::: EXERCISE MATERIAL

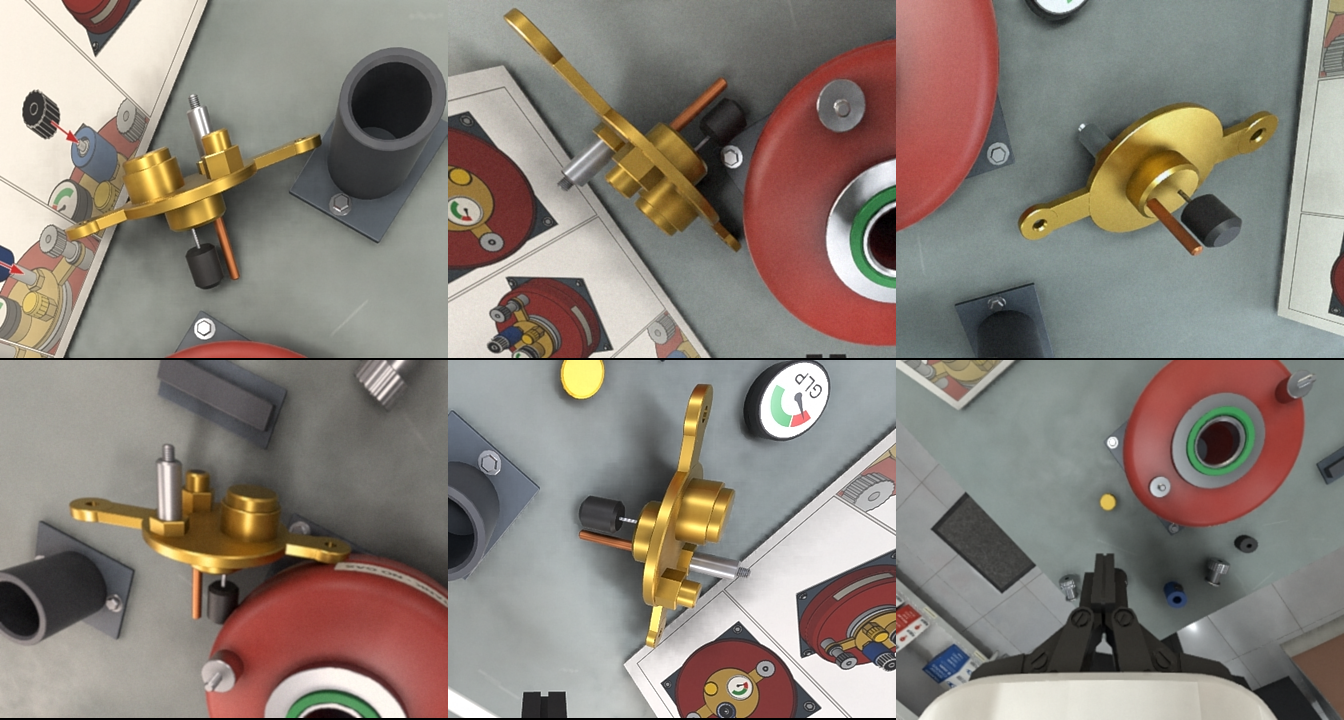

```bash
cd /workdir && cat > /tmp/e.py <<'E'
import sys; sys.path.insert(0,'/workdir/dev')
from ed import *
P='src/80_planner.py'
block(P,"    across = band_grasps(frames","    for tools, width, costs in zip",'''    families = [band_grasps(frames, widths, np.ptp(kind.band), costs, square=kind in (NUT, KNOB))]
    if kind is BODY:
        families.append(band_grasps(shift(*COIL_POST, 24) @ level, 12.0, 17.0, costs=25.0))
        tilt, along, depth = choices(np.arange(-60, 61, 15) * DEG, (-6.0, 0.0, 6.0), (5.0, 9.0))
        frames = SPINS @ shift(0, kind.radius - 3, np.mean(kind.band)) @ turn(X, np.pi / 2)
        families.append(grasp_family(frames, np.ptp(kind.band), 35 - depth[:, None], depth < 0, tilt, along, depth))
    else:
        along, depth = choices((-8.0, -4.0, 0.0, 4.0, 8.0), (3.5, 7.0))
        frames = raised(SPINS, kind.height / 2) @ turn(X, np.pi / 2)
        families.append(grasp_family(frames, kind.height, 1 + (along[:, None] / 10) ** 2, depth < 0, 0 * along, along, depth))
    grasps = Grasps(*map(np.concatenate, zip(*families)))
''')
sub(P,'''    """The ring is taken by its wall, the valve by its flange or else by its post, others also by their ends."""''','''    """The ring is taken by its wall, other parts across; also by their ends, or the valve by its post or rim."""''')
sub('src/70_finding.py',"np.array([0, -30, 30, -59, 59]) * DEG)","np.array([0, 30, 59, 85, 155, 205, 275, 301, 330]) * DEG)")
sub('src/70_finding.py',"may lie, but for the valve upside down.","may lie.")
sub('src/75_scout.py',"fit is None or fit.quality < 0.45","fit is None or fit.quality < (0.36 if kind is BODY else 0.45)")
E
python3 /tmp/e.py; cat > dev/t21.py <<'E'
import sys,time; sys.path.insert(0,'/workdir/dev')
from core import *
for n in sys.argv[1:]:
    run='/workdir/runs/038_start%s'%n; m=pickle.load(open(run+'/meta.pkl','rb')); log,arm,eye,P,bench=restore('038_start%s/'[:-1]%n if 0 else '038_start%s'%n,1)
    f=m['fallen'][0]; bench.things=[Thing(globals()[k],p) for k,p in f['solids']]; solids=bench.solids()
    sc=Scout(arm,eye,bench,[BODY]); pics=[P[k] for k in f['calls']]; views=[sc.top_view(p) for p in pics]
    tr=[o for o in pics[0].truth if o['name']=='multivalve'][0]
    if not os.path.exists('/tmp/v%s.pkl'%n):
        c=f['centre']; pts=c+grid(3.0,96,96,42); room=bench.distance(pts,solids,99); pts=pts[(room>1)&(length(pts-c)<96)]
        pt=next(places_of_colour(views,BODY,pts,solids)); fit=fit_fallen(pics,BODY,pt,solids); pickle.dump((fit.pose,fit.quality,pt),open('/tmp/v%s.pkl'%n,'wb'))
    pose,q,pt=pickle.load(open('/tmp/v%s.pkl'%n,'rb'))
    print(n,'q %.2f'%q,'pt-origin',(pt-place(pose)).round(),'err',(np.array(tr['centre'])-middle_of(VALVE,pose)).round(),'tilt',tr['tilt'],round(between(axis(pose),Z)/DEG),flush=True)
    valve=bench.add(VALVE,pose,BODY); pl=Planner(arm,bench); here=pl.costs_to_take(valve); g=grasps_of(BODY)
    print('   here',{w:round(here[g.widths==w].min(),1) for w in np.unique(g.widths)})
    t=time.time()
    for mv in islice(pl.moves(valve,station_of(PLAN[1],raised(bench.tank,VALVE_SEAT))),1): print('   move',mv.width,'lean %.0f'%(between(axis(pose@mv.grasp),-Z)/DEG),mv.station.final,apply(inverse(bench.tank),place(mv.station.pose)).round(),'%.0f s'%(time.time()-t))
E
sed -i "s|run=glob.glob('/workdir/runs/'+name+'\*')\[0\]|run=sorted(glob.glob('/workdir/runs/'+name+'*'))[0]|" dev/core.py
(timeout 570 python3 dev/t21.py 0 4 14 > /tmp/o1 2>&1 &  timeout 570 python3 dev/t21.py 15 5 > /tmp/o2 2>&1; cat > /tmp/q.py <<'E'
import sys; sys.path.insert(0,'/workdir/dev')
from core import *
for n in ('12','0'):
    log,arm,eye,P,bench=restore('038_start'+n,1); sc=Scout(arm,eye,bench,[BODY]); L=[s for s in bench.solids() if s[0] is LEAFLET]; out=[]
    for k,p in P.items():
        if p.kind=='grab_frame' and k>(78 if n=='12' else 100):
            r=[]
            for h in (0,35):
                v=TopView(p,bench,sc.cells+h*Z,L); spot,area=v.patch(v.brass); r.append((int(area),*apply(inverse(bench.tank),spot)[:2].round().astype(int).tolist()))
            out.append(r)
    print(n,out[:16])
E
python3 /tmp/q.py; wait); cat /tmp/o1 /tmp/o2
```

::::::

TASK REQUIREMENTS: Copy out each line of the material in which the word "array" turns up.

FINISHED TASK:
sub('src/70_finding.py',"np.array([0, -30, 30, -59, 59]) * DEG)","np.array([0, 30, 59, 85, 155, 205, 275, 301, 330]) * DEG)")
    print(n,'q %.2f'%q,'pt-origin',(pt-place(pose)).round(),'err',(np.array(tr['centre'])-middle_of(VALVE,pose)).round(),'tilt',tr['tilt'],round(between(axis(pose),Z)/DEG),flush=True)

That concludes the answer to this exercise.